The second was Perkin Warbeck, who was believed to be Richard, Duke of York — and Langley’s research supports this idea. She notes the known birthmarks of Richard, two of which were on his face, and multiple eyewitness accounts of Perkin having these same marks exist. However, Perkin was eventually captured and after several failed escape attempts, he was made to read a confession that he was a pretender, executed, and buried in an unmarked grave. Notably, Langley points out that by the time of his execution he was badly beaten to the point of being unrecognizable, which could have been done to hide these features.

So the question that has carried all this time is: Did the boys die in the Tower on Richard III’s orders, or did they manage to escape — and potentially returned to reclaim the throne, only to fail? Over a century later, we seemed to get an answer to the princes’ fates: The bones of two small children around the boys’ ages were found beneath the staircase of the White Tower of the Tower of London in 1674. They were buried at Westminster Abbey under this assumption. However, this theory was never fully confirmed once DNA testing became available, and Elizabeth II was very against exhuming the bones, preferring to leave them to rest. Charles III, in contrast, has previously expressed willingness to exhume and test the bones.

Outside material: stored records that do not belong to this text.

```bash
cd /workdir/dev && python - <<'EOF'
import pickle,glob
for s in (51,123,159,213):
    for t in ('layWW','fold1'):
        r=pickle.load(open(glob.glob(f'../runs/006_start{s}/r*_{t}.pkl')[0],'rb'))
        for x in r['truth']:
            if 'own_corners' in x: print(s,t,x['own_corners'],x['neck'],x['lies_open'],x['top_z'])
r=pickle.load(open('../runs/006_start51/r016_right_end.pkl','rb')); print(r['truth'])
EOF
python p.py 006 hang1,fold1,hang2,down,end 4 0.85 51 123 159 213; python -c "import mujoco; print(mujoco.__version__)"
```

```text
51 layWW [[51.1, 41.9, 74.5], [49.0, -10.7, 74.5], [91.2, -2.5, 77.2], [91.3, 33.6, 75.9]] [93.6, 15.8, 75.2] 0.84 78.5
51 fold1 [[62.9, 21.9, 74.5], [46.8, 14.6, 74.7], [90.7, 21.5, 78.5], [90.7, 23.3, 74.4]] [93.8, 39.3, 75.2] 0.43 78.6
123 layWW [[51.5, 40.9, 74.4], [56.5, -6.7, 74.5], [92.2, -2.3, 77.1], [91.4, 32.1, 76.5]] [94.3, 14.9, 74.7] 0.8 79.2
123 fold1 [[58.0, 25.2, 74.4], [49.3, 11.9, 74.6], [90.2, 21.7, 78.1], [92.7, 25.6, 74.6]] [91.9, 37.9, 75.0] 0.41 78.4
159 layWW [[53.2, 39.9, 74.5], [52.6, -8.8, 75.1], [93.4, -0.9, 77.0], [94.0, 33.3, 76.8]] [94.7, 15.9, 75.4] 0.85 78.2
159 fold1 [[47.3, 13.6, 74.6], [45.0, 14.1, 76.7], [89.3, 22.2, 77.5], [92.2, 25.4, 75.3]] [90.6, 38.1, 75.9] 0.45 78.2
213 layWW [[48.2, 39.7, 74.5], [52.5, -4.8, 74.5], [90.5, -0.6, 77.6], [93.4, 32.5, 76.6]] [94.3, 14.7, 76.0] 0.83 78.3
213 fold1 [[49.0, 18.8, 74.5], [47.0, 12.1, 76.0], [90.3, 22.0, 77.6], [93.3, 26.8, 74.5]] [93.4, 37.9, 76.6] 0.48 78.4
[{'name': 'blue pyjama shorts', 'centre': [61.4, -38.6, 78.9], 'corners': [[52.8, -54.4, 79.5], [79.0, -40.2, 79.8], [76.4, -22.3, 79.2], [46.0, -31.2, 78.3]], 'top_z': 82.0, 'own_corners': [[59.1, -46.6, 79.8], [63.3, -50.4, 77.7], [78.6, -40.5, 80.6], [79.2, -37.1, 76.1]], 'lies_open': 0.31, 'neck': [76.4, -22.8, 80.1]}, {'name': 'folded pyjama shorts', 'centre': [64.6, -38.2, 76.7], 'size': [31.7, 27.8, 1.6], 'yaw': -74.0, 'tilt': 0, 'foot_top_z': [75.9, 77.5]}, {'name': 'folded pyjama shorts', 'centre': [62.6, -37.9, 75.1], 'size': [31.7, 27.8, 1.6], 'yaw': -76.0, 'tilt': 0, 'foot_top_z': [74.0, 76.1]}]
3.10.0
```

In Elizabeth II’s defense, there was no credible evidence contradicting the belief that the bones belonged to the princes. But new evidence supplied by Langley’s book (and the continuing research of her team past its publication) may change that: There is evidence suggesting the boys were broken out of the tower, and then separated. Edward V appears to have spent a large amount of time in the northern country, the Channel Island, and Ireland. Richard, Duke of York was sent abroad with Yorkist/Ricardian retainers. The implication, then, is that the supposed “pretenders” of Edward V and Richard, Duke of York were actually them.

All that we would learn from testing the bones in Westminster Abbey is whether or not they belonged to the princes. We’d still be left with the question, “what happened to them?” I could not reliably find out where Lambert Simnel may have been buried, and I imagine finding his remains, as well as the unmarked grave of Perkin Warbeck, are high on Langley’s list. But even if all that was proven is that the princes were not buried under the stairs, it is still quite a huge shift in our paradigm for them to have survived their uncle. For historians and history buffs, it can be quite emotional if your conclusion is that Richard III is responsible (I’ve always oscillated between what I believe because we haven’t had enough evidence in any direction, and I am firmly in the camp of “test the bones”).

If your gut reaction is “of course Richard III killed them,” I would offer not only that the prevailing assumption was that Richard III was thrown into the River Soar after the Battle of Bosworth until he was found under the car park in 2012, but also this quote from Langley toward the end of her interview with the podcast “Gone Medieval,” which is worth a listen: “Evidence-based research enables people to have an informed opinion. And if you have an opinion that goes against the evidence, I think just ask yourself ‘why’ and have a think about that.” If you’re not a podcast listener or a book reader, you can also watch a recent documentary detailing the research.
If nothing else, the most wild thing for me is that Philippa Gregory may have been at least partially right [content warning for violence].